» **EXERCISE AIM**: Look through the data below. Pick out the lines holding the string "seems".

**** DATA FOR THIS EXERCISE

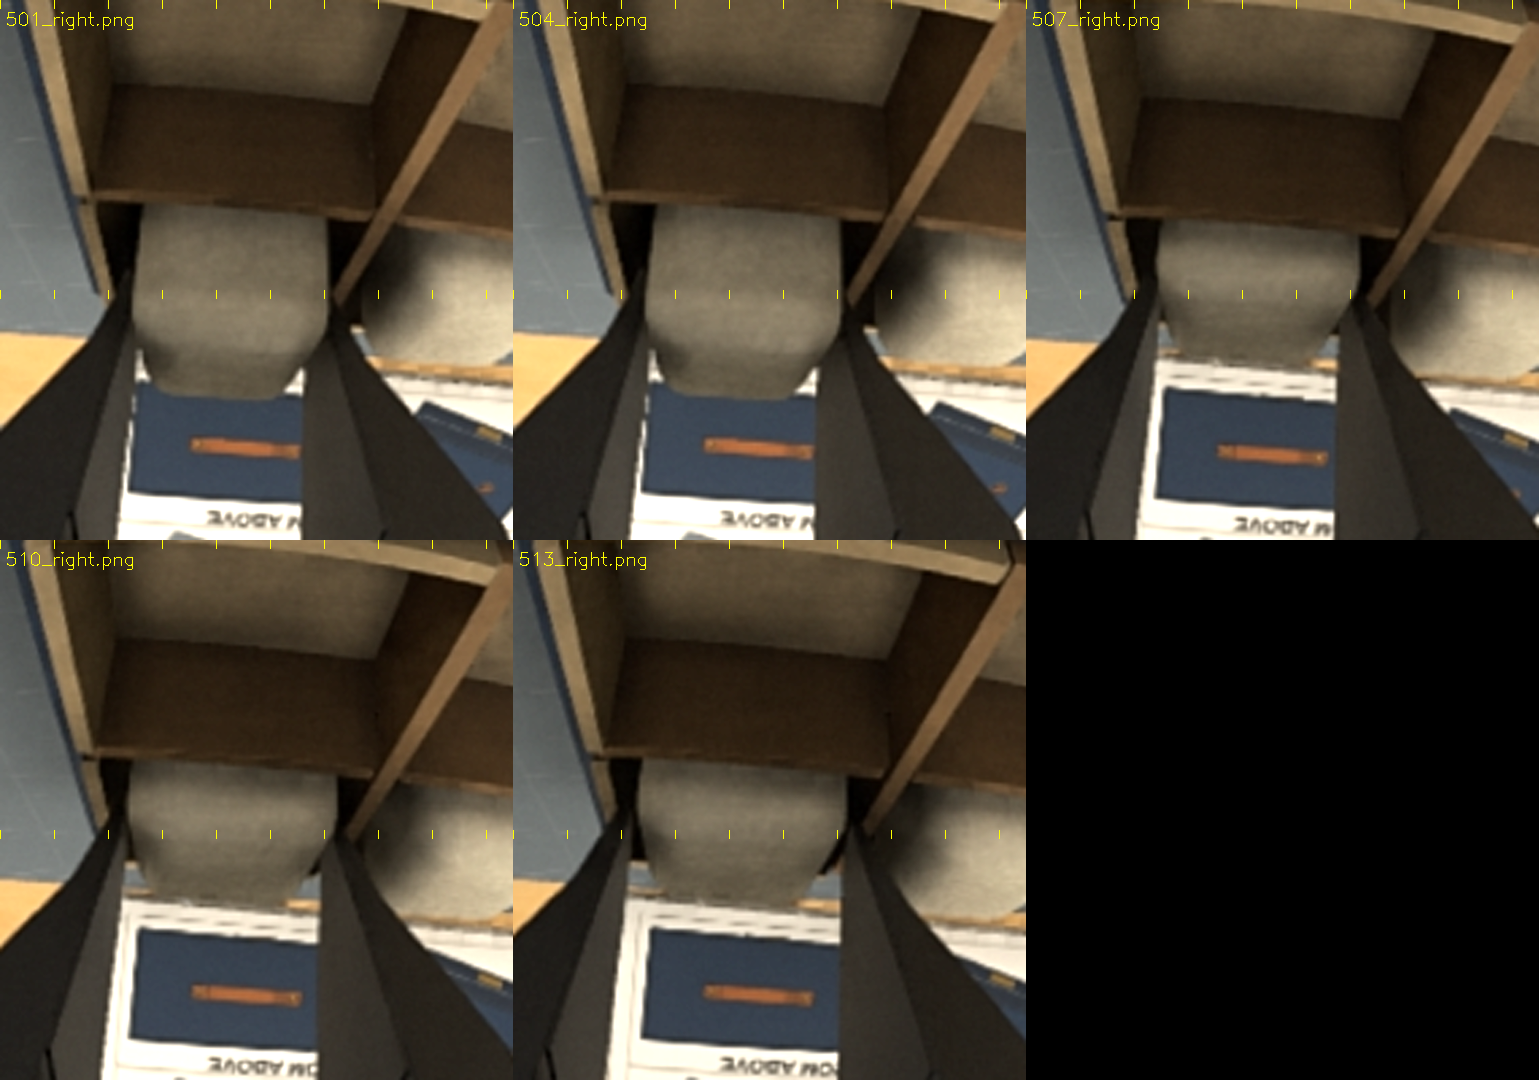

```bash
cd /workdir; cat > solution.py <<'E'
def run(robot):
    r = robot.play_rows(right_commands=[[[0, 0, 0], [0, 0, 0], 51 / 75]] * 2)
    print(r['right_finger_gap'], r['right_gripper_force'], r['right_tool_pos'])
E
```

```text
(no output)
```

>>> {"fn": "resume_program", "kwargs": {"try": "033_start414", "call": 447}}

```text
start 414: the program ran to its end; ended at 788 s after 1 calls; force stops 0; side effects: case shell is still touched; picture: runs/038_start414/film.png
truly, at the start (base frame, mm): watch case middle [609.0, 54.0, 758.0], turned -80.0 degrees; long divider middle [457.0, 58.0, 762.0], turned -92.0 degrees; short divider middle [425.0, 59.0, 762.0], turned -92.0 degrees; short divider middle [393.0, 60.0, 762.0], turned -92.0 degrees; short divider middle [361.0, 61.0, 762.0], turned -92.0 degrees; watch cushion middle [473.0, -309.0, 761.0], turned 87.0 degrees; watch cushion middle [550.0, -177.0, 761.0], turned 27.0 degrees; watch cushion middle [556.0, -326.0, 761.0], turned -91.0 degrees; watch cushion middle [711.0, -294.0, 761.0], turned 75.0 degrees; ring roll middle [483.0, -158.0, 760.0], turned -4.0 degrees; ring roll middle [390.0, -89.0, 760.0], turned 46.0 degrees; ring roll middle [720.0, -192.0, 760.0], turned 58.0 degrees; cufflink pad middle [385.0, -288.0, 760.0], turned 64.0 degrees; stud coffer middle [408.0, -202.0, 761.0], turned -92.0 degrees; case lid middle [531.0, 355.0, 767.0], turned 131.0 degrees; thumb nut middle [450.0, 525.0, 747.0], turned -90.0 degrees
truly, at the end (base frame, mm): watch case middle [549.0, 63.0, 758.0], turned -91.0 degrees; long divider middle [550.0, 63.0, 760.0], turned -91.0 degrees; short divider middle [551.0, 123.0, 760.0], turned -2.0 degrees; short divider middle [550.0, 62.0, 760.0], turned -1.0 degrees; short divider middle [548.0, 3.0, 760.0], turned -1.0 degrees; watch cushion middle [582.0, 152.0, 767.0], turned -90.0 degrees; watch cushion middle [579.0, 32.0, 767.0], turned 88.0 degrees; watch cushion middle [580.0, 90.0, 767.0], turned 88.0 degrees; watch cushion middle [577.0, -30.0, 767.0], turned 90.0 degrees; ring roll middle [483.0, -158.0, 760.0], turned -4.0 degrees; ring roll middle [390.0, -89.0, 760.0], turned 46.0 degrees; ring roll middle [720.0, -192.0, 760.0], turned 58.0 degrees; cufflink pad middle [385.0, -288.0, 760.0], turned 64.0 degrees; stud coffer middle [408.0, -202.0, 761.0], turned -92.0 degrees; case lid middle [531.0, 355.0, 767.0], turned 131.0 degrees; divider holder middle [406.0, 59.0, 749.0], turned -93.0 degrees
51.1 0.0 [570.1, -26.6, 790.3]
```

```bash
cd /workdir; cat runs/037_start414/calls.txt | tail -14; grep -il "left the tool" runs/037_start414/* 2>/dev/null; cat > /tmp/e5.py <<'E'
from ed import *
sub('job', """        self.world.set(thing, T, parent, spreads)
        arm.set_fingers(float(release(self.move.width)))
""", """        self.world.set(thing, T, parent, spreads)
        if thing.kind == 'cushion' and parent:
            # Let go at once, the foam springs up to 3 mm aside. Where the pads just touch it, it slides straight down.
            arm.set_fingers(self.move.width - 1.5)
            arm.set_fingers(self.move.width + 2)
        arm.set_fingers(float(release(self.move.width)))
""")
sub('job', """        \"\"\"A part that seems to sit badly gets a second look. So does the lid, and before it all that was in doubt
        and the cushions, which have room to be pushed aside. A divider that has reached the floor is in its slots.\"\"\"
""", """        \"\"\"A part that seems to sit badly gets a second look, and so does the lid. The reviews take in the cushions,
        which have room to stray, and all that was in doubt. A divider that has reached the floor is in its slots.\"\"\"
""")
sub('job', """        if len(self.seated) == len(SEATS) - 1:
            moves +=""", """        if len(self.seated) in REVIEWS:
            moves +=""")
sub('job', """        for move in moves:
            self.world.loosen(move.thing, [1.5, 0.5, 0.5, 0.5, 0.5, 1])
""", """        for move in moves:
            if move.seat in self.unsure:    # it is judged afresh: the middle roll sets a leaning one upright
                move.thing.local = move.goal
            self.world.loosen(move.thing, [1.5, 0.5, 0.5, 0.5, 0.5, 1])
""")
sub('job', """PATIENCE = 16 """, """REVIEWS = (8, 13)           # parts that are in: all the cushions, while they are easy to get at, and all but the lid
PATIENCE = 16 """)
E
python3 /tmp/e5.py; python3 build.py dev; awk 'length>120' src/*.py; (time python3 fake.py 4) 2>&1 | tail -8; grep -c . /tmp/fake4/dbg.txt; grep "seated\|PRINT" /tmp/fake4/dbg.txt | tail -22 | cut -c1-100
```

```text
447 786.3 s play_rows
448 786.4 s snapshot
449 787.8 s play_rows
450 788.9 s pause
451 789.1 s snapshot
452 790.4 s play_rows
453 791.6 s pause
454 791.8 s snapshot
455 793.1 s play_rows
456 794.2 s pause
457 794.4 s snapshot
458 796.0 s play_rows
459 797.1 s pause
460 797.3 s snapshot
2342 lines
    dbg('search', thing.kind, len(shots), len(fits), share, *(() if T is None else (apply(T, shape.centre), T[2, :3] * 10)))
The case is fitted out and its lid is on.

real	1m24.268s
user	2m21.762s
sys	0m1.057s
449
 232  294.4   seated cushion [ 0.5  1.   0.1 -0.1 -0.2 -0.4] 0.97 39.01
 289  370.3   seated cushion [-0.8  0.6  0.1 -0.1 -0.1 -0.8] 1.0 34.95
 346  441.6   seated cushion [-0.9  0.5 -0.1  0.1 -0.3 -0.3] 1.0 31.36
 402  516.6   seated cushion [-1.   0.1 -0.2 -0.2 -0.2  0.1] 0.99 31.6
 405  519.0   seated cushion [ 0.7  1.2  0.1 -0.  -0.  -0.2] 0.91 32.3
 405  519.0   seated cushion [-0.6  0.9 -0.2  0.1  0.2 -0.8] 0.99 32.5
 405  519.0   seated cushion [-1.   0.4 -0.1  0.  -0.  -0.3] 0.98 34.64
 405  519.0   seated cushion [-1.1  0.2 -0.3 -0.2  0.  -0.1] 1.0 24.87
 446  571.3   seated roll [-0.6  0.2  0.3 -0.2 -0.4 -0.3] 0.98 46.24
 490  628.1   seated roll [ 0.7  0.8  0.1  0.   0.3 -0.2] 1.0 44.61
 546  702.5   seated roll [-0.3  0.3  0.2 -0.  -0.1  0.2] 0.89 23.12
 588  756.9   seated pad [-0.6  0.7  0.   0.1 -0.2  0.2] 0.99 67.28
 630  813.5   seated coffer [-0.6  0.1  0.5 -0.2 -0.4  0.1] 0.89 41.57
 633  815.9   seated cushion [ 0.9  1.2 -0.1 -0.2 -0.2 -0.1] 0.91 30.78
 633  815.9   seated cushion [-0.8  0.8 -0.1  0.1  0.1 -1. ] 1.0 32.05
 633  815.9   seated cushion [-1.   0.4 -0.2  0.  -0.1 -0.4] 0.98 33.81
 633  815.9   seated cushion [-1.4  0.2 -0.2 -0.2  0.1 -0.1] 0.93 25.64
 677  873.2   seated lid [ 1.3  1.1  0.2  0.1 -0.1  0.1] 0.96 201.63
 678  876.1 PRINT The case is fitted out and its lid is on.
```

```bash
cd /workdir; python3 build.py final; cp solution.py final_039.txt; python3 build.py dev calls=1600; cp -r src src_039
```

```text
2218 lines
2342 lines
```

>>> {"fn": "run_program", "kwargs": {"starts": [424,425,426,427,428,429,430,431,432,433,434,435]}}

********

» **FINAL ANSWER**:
sub('job', """        \"\"\"A part that seems to sit badly gets a second look. So does the lid, and before it all that was in doubt
""", """        \"\"\"A part that seems to sit badly gets a second look, and so does the lid. The reviews take in the cushions,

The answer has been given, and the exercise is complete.